There, the similarities end, but not the feelings.

The 32 franchise owners voted Monday at the league meetings in the Arizona Biltmore to give Mark Davis the same thing his father Al fought for 35 years ago – the right to leave. The first time, Al left without the owners’ support; this time, Mark did it eagerly courting the owners’ support, and in a few cases, overt aid.

But whether this move will take any better than the others remains a point only time can reveal. After all, when you chase money, sometimes the money decides not to get caught.

And that ultimately is what dictated this vote, and this move. Mark Davis decided at least three years ago, and perhaps longer, that the team left to him by his parents and future did not lie in Oakland, and worked aggressively if not always efficiently to find a new business home.

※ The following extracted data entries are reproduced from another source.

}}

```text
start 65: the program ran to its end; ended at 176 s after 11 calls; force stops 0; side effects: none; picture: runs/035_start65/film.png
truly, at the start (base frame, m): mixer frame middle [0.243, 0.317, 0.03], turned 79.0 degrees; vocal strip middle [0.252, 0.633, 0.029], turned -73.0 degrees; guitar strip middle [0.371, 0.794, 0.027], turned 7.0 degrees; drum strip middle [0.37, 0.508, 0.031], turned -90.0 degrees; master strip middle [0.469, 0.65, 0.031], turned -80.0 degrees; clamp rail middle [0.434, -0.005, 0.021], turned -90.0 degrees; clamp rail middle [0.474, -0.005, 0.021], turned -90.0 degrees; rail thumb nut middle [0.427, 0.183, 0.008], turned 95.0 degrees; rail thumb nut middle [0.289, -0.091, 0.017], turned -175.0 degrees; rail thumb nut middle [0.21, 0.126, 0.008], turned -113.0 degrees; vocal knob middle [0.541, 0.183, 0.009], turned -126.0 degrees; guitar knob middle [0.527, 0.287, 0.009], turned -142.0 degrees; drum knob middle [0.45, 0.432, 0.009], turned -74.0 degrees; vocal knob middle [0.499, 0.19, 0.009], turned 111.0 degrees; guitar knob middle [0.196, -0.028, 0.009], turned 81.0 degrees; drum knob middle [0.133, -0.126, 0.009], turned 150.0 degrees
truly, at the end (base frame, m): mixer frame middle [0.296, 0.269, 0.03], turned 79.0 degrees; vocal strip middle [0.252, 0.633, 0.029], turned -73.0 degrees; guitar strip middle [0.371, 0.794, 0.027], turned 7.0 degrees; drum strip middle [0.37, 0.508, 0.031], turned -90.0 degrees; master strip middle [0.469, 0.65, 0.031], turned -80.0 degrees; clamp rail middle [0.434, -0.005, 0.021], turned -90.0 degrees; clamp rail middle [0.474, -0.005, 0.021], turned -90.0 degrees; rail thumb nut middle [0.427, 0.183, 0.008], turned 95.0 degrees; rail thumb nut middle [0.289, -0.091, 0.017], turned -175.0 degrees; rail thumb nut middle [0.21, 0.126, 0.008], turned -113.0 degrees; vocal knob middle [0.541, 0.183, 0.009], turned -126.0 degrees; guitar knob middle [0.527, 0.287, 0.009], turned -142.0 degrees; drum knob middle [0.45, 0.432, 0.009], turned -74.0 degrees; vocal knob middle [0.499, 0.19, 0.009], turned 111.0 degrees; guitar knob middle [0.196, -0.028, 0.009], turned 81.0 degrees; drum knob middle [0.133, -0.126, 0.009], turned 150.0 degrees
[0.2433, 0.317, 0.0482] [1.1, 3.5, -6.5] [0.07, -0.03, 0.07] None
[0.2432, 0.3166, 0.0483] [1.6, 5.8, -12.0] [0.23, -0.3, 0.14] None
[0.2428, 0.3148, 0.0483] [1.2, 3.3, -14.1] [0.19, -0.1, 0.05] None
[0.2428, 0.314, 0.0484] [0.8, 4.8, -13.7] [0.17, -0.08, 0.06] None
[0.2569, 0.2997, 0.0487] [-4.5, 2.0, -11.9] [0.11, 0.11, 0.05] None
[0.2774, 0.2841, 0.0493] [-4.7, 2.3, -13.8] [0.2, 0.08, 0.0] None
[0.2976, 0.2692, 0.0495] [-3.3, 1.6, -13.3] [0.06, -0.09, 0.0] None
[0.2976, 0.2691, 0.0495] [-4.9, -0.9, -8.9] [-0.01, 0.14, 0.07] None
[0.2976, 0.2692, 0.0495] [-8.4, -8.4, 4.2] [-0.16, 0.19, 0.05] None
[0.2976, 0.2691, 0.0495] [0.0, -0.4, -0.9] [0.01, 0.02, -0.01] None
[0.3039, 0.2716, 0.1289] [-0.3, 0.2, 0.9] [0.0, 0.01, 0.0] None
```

Like his father, though, leaving was time-consuming, expensive and came with a great deal of friction. He talked to San Antonio only to find out that Jerry Jones and Bob McNair would never allow him to move his team into their state. He tried to move to Los Angeles in tandem with San Diego’s Dean Spanos and marched cheerily to the altar only to find out at the last minute that it would end as a red wedding.

And even this time, he repeatedly false-started his way through a year of deals and abortive deals before finally convincing his wealthier and haughtier brethren that the new money of Las Vegas was a better bet than the tradition and size of Oakland.

As regards that supposition, only time and short-term greed vs. long-term growth will tell. The league hasn’t exactly covered itself in glory with the multiple ways it screwed up the Los Angeles and San Diego markets, after all, and Davis as the league’s cash-poorest owner is always vulnerable to market forces and bullying partners.

But the possibility that this move might turn out to be an ill-fated choice does nothing to assuage a second generation of jilted Raider fans. Those fans were badly served through most of Oakland Raiders 2.0, deserved better, and ended up with a bittersweet experience, heavy on the bitter. In total:

- There was the gall of watching the third-worst record in football in those 22 years (Detroit and Cleveland), the league high total of 12 non-interim head coaches and the added irritation of watching the team opt to leave just as it was freshly positioned for an extended run of success.

- There was the financial and architectural sinkhole of Mount Davis, which added seats and as-yet-unpaid debt while removing ambience from an old stadium living off the memories of the best Raider teams.

- There was the organizational paralysis of the later Al years and the aggressive wanderlust of the Mark years, leaving the fans to wonder what stable ownership might have offered.

In short, the new generation of Raider fans got remarkably little bang for their bucks, or for their hearts, and still got the same cruel reward their parents did.

Still, the Raiders were theirs, for good or ill, even if the last few years they only kept their team through the fecklessness of their owner. Now that the team is leaving again, these fans have only the commiserations their parents and older relatives who went through it once before, and learned in the most painful way of all that cities and fans don’t own teams – billionaires do, and billionaires are only citizens of the empire of money. Fans and cities and traditions and allegiances are merely wallets toward an end.

But one never knows what the future will bring. They might come back in 2030 and give it another 8,000-day try for the children of the brokenhearted. It would be a particularly perverse thing for the Raiders to do, but there is nothing in their history that suggests they mind treating their fan bases perversely.